ITEM 1.01. Entry into a Material Definitive Agreement.

         On May 17, 2006 HealthSouth Corporation (the "Company") issued a press
release, a copy of which is attached hereto as Exhibit 99 and incorporated
herein by reference, announcing that it has reached a non-prosecution agreement
(the "Agreement") with the U.S. Department of Justice negotiated through the
Office of the United States Attorney for the Northern District of Alabama
(together, the "Department"), relating to the accounting fraud committed against
the Company by members of its former management. Under the Agreement, the
Department acknowledged among other things, the Company's acknowledgment of
responsibility for the conduct of its employees giving rise to any violation in
connection with the fraud, the Company's previously reported settlement with the
Securities and Exchange Commission in the action captioned SEC v. HealthSouth
Corporation, and Richard M. Scrushy, No. CV-03-J-0615-S (N.D. Ala.) (the "SEC
Settlement"), including its agreement to pay $100 million pursuant to the terms
of the SEC Settlement, the Company's previously reported agreement with
representatives of a class of investors in the action captioned In re
HealthSouth Corporation Securities Litigation, No. CV-03-BE-1500-S (N.D.Ala.)
(the "Class Settlement"), including its agreement to pay $445 million in cash,
stock, and warrants to the class, as well as 25% of the Company's future net
recovery from suits brought against other defendants who are not included in the
Class Settlement, the Company's cooperation during the investigations by the
Department, the Company's pledge of continued cooperation, the Company's
agreement to pay $3 million to the U.S. Postal Inspection Services Consumer
Fraud Fund in connection with the execution of the Agreement and the Company's
numerous remedial actions in response to the fraud. In light of the foregoing
and based upon certain other understandings contained in the Agreement, the
Department agreed not to prosecute the Company for any crimes committed by its
employees relating to the fraud.

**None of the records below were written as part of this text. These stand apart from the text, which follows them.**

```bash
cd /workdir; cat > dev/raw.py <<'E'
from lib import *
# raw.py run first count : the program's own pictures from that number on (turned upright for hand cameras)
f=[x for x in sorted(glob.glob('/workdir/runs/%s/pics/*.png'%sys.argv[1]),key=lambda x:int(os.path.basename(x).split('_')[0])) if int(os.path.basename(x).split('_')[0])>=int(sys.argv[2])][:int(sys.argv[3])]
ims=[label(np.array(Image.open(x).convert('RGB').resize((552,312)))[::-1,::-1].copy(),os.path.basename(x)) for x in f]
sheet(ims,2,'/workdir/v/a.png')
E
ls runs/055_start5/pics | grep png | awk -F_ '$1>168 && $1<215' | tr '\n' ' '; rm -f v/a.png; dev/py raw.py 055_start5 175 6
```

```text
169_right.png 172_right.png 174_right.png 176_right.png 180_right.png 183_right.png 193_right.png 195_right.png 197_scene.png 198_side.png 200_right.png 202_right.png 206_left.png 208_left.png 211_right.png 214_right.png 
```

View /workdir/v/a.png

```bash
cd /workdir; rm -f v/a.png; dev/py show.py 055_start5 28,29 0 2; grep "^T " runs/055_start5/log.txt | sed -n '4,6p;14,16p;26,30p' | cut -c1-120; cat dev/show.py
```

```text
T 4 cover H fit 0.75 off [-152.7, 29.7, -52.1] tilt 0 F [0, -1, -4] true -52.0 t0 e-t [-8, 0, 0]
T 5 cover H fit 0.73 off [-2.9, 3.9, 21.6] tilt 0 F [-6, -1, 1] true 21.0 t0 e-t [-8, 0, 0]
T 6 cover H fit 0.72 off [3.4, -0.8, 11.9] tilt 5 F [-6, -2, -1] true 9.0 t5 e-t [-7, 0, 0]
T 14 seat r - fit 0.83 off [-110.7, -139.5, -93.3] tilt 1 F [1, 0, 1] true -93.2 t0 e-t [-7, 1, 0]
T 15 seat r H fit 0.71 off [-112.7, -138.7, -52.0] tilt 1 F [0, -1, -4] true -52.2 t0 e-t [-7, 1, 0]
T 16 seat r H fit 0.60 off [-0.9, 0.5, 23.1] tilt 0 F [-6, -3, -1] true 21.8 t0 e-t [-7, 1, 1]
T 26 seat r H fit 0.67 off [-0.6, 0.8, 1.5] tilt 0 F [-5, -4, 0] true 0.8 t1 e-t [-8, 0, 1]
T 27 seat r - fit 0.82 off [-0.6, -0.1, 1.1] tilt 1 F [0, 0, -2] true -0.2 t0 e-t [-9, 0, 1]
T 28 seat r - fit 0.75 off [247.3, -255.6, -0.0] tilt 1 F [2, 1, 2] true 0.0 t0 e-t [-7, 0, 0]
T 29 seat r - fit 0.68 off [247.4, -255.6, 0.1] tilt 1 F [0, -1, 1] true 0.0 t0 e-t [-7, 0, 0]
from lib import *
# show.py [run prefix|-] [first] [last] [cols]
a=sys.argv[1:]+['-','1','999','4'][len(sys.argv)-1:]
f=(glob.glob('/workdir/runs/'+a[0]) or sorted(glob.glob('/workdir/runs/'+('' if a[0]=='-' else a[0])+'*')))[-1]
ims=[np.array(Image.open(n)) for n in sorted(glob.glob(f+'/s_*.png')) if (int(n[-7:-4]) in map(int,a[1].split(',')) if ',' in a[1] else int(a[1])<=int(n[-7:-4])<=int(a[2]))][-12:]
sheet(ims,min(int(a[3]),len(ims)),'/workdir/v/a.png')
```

Notwithstanding the foregoing, the Department
reserved the right to prosecute the Company for any crimes committed by its
employees in the event the Company violates the terms of the Agreement. The
Agreement expires on May 17, 2009.

         Certain matters discussed herein constitute forward-looking statements
which represent the Company's current expectations and beliefs concerning future
events that involve risks and uncertainties which could cause actual results to
differ materially from those currently anticipated. Such information is based on
numerous assumptions and involve a number of risks and uncertainties, many of
which are beyond the Company's control.

ITEM 2.03. Creation of a Direct Financial Obligation or an Obligation under an
Off-Balance Sheet Arrangement of a Registrant.

         The disclosure included under Item 1.01 of this Current Report on Form
8-K is incorporated by reference into this Item 2.03.

ITEM 9.01.  Financial Statements and Exhibits.

(c) Exhibits.

See Exhibit Index.



                                   SIGNATURES


         Pursuant to the requirements of the Securities Exchange Act of 1934,
the Registrant has duly caused this Current Report on Form 8-K to be signed on
its behalf by the undersigned hereunto duly authorized.

                             HEALTHSOUTH CORPORATION


                                      By:  /s/ Gregory L. Doody
                                          ------------------------------------
                                          Name:  Gregory L. Doody
                                          Title: Executive Vice President,
                                                 General Counsel and Secretary


       Dated:  May 19, 2006



                                  EXHIBIT INDEX


      Exhibit Number      Description
      --------------      -----------

            99            Press release of HealthSouth Corporation,
                          dated May 17, 2006.